A los diecinueve años leí a Camus, a Sartre y mi libro de cabecera fue La metamorfosis. Entonces supe que jamás me cortaría las venas. El mundo mismo era tan detestable que un suicidio no habría sido una renuncia y sí una verdadera afirmación de la vida. Mi novia en esa época tenía quince años y era hermosa como un níspero que da sus primeros frutos dorados. Vivimos varios años de buen amor hasta que un día le prometí que si me abandonaba por otro me ahorcaría en el parque que estaba frente a su casa. Debí callarme. Una semana después de mi amenaza decidió romper conmigo y yo no tuve la entereza ni el valor para transitar al mundo de las sombras. Ser inclinadas al drama no hace a las personas más humanas ni más sabias. Al contrario, es entonces cuando más nos parecemos a los pájaros que alborotan desde los árboles, o a los perros que mean donde les viene en gana.

"La mujer que no llora es como la fuente que no mana, que para nada sirve, o como el ave del cielo que no canta", escribió Camilo José Cela a quien admiré incluso cuando vivía.
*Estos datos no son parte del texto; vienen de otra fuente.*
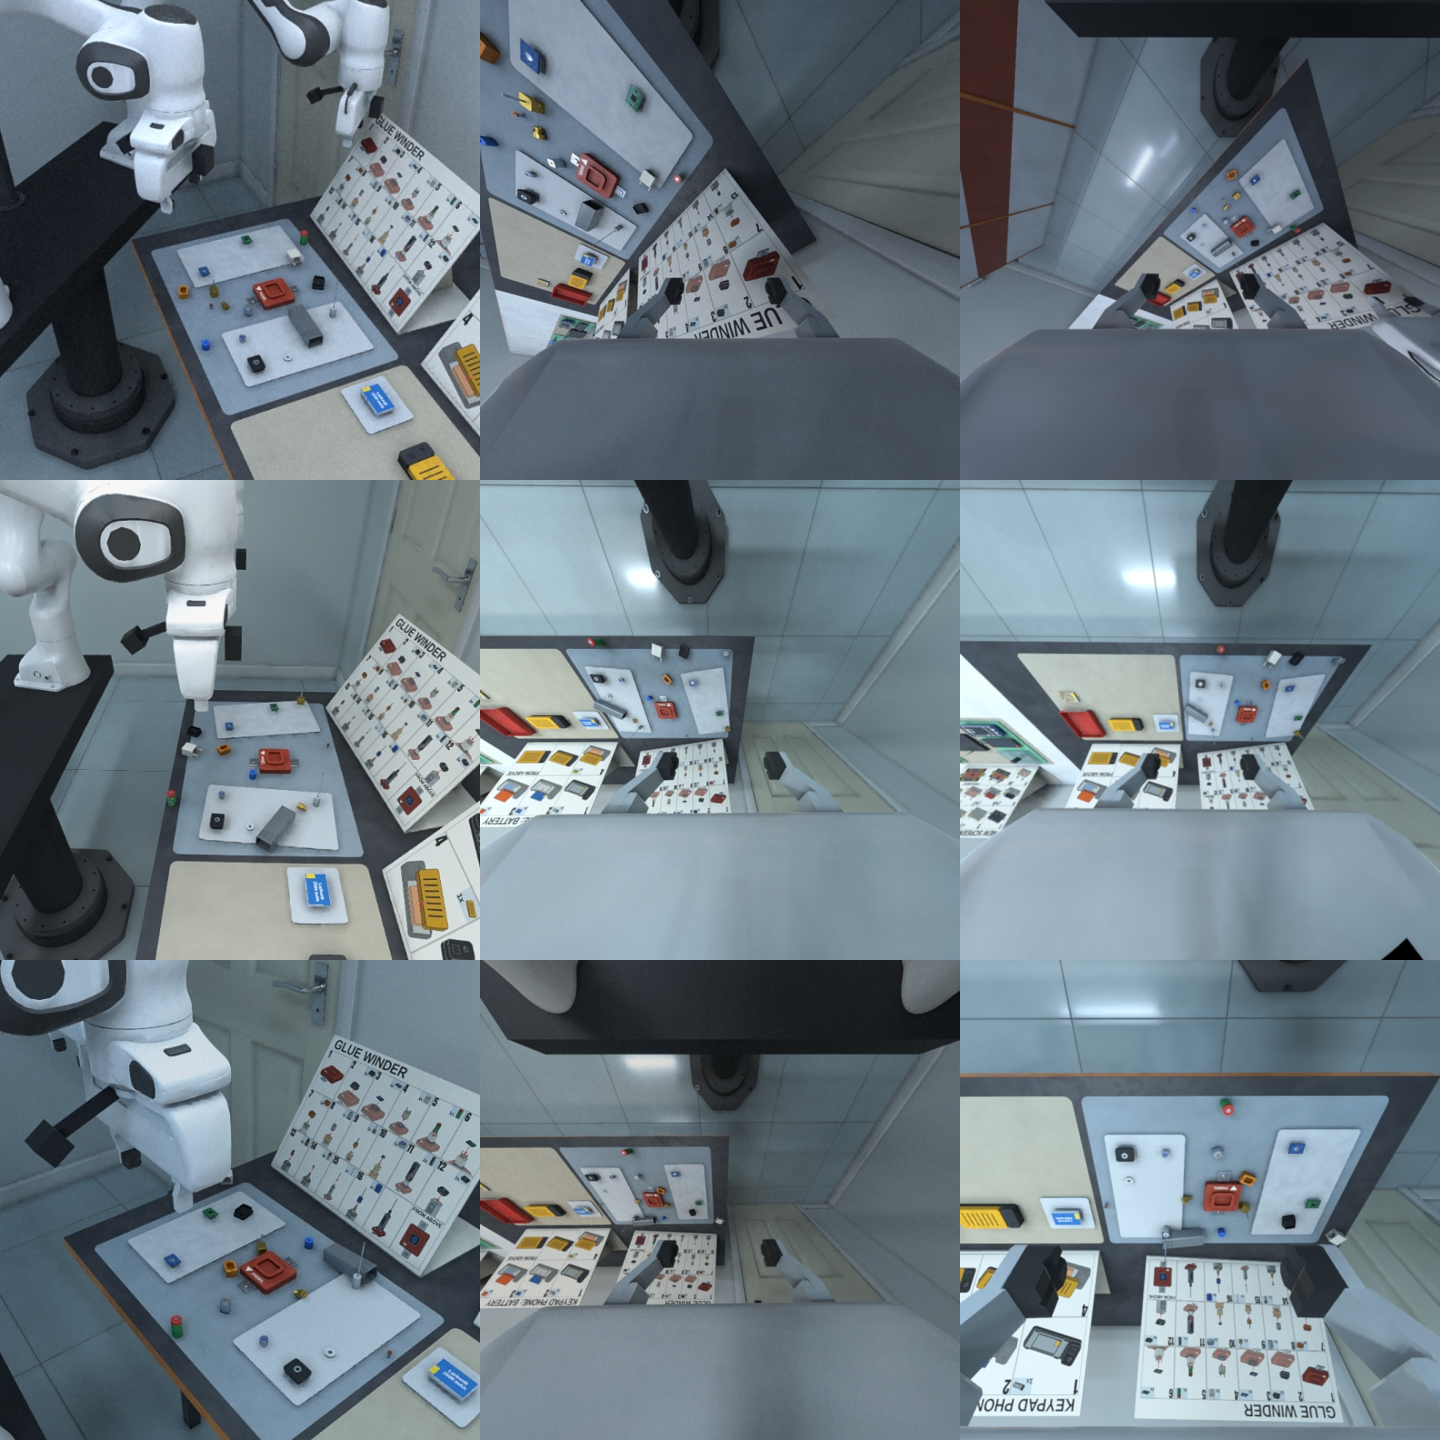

Lo cual no es poca cosa. Pero el hombre que llora no es como Aquiles, ni sus lágrimas lo volverán más honrado. El hombre que llora es como una letrina, como un retrete a donde llegan las peores secreciones. A esta conclusión llegué a los treinta años y desde entonces desprecié para siempre mi intención de suicidarme. Y una última frase, de Pessoa por cierto: "Circunscribo a mí la tragedia que es mía. La sufro, pero la sufro de frente, sin metafísica ni sociología. Me confieso vencido por la vida, pero no me confieso abatido por ella."

Columna: TERLENKA. EL UNIVERSAL, 28 de junio de 2010.